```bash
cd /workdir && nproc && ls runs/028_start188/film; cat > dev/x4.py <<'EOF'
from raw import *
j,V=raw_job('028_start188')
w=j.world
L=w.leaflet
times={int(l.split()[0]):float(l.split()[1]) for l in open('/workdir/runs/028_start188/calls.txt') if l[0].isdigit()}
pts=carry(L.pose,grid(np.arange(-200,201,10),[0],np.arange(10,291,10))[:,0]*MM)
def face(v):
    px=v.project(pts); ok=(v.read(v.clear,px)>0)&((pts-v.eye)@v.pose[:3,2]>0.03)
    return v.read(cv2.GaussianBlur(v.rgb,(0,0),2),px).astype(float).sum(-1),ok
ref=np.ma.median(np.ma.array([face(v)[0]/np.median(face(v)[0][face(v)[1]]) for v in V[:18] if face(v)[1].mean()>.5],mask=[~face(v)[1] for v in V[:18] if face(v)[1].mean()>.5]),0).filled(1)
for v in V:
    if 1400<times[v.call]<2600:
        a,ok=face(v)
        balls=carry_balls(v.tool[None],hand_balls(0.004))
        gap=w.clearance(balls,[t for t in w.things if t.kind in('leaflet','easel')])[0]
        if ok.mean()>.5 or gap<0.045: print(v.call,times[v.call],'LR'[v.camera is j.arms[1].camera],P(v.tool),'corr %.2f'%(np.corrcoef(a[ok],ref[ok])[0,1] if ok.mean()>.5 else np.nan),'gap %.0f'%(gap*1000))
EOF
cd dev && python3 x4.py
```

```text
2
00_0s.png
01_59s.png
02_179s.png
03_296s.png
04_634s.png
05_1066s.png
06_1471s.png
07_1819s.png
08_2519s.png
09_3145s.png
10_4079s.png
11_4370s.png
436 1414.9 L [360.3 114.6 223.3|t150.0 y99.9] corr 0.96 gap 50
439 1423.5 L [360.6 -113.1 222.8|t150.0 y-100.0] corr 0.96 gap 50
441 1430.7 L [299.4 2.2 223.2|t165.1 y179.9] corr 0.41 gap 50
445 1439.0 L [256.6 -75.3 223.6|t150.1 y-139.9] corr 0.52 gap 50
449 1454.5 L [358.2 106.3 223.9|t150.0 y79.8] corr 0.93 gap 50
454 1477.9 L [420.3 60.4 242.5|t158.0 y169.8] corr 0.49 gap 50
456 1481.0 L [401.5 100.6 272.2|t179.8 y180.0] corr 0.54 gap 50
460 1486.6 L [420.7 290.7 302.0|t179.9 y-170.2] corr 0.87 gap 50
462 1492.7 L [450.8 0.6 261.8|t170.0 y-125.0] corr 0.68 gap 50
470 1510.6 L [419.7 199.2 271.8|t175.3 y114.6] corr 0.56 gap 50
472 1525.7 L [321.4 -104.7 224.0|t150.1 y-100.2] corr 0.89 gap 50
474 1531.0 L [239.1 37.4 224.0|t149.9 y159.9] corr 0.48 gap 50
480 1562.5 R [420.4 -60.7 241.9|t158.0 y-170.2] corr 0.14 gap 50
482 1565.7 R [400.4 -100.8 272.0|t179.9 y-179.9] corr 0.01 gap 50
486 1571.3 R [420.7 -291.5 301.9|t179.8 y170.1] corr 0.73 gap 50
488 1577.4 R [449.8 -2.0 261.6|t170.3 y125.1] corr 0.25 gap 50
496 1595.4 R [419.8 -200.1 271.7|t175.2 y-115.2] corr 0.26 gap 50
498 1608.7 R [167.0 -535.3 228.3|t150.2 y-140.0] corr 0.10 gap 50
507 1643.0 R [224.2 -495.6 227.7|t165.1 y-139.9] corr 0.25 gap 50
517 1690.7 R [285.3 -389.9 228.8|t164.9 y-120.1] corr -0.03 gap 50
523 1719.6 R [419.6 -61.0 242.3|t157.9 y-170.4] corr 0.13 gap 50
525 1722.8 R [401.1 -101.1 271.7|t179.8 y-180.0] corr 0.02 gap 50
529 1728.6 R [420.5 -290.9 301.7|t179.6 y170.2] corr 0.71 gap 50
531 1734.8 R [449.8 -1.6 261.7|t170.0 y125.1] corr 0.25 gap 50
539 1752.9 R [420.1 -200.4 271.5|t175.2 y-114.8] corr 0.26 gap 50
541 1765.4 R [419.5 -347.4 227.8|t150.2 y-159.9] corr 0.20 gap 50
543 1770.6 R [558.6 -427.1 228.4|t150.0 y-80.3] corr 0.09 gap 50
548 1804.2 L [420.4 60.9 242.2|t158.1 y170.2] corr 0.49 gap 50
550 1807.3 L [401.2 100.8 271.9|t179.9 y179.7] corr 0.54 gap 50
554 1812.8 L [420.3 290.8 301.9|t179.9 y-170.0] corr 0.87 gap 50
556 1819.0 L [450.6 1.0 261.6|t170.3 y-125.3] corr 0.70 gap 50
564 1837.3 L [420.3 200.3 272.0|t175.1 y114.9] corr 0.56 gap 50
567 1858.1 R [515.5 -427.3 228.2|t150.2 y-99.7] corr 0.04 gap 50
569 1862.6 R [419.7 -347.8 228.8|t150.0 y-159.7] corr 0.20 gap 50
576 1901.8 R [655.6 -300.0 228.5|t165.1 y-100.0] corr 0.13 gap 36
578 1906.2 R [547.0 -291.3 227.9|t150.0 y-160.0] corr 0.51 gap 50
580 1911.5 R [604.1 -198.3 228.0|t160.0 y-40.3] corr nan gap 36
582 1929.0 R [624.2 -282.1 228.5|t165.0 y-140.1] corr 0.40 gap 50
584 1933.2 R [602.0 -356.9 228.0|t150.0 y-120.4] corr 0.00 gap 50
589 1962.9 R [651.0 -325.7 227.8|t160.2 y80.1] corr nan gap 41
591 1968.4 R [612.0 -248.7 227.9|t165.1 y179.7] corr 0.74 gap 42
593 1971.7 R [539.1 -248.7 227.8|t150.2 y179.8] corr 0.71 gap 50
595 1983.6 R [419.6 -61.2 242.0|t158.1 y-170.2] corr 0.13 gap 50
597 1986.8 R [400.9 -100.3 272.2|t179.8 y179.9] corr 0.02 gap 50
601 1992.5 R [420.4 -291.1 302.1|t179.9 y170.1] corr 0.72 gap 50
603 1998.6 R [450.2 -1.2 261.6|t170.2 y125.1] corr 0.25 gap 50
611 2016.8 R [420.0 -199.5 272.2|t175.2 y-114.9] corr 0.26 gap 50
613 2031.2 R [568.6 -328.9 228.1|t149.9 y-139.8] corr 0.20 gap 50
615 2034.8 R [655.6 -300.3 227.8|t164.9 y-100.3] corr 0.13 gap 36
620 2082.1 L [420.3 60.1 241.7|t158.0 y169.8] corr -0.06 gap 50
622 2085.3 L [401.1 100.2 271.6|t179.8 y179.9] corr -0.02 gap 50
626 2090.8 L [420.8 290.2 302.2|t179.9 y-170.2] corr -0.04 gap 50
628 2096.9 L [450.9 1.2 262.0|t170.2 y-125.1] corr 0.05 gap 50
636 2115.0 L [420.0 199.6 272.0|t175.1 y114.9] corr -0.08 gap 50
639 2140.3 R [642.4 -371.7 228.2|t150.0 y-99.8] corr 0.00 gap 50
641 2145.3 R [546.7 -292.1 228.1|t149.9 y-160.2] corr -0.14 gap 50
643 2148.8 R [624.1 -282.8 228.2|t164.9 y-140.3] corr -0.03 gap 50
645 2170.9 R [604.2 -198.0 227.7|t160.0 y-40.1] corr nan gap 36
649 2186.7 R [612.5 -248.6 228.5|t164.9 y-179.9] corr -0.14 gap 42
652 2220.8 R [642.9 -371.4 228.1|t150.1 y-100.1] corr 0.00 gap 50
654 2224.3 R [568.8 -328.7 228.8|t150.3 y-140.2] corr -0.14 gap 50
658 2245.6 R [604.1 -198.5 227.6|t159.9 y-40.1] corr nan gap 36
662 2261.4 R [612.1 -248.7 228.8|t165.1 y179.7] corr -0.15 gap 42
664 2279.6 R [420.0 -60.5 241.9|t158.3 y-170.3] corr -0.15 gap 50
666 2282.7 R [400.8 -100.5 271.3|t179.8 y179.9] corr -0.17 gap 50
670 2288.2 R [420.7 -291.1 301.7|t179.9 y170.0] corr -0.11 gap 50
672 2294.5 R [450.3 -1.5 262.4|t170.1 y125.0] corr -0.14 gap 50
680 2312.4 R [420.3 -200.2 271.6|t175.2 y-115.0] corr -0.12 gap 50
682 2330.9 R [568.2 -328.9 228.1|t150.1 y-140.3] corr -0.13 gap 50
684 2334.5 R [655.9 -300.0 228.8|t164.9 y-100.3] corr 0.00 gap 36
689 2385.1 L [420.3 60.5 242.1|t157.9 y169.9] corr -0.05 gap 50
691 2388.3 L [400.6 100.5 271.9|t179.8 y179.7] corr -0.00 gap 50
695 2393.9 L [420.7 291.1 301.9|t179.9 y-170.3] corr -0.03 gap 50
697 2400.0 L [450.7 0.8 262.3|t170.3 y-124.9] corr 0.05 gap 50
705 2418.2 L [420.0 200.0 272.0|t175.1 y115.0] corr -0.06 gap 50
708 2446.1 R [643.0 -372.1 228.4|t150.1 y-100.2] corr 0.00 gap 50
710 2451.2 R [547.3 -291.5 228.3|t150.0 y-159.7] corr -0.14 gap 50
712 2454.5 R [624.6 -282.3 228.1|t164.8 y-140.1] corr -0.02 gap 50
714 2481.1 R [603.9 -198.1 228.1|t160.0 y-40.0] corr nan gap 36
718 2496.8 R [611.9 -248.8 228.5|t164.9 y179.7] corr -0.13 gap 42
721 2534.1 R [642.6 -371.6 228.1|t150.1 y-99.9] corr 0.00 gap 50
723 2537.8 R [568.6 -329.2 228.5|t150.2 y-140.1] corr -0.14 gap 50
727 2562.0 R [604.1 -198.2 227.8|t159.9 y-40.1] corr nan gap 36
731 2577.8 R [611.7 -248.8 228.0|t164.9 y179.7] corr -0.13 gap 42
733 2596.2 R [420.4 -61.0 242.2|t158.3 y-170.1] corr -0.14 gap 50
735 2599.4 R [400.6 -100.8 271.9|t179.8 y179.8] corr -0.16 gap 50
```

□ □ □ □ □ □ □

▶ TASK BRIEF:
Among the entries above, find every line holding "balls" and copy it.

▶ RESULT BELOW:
        balls=carry_balls(v.tool[None],hand_balls(0.004))
        gap=w.clearance(balls,[t for t in w.things if t.kind in('leaflet','easel')])[0]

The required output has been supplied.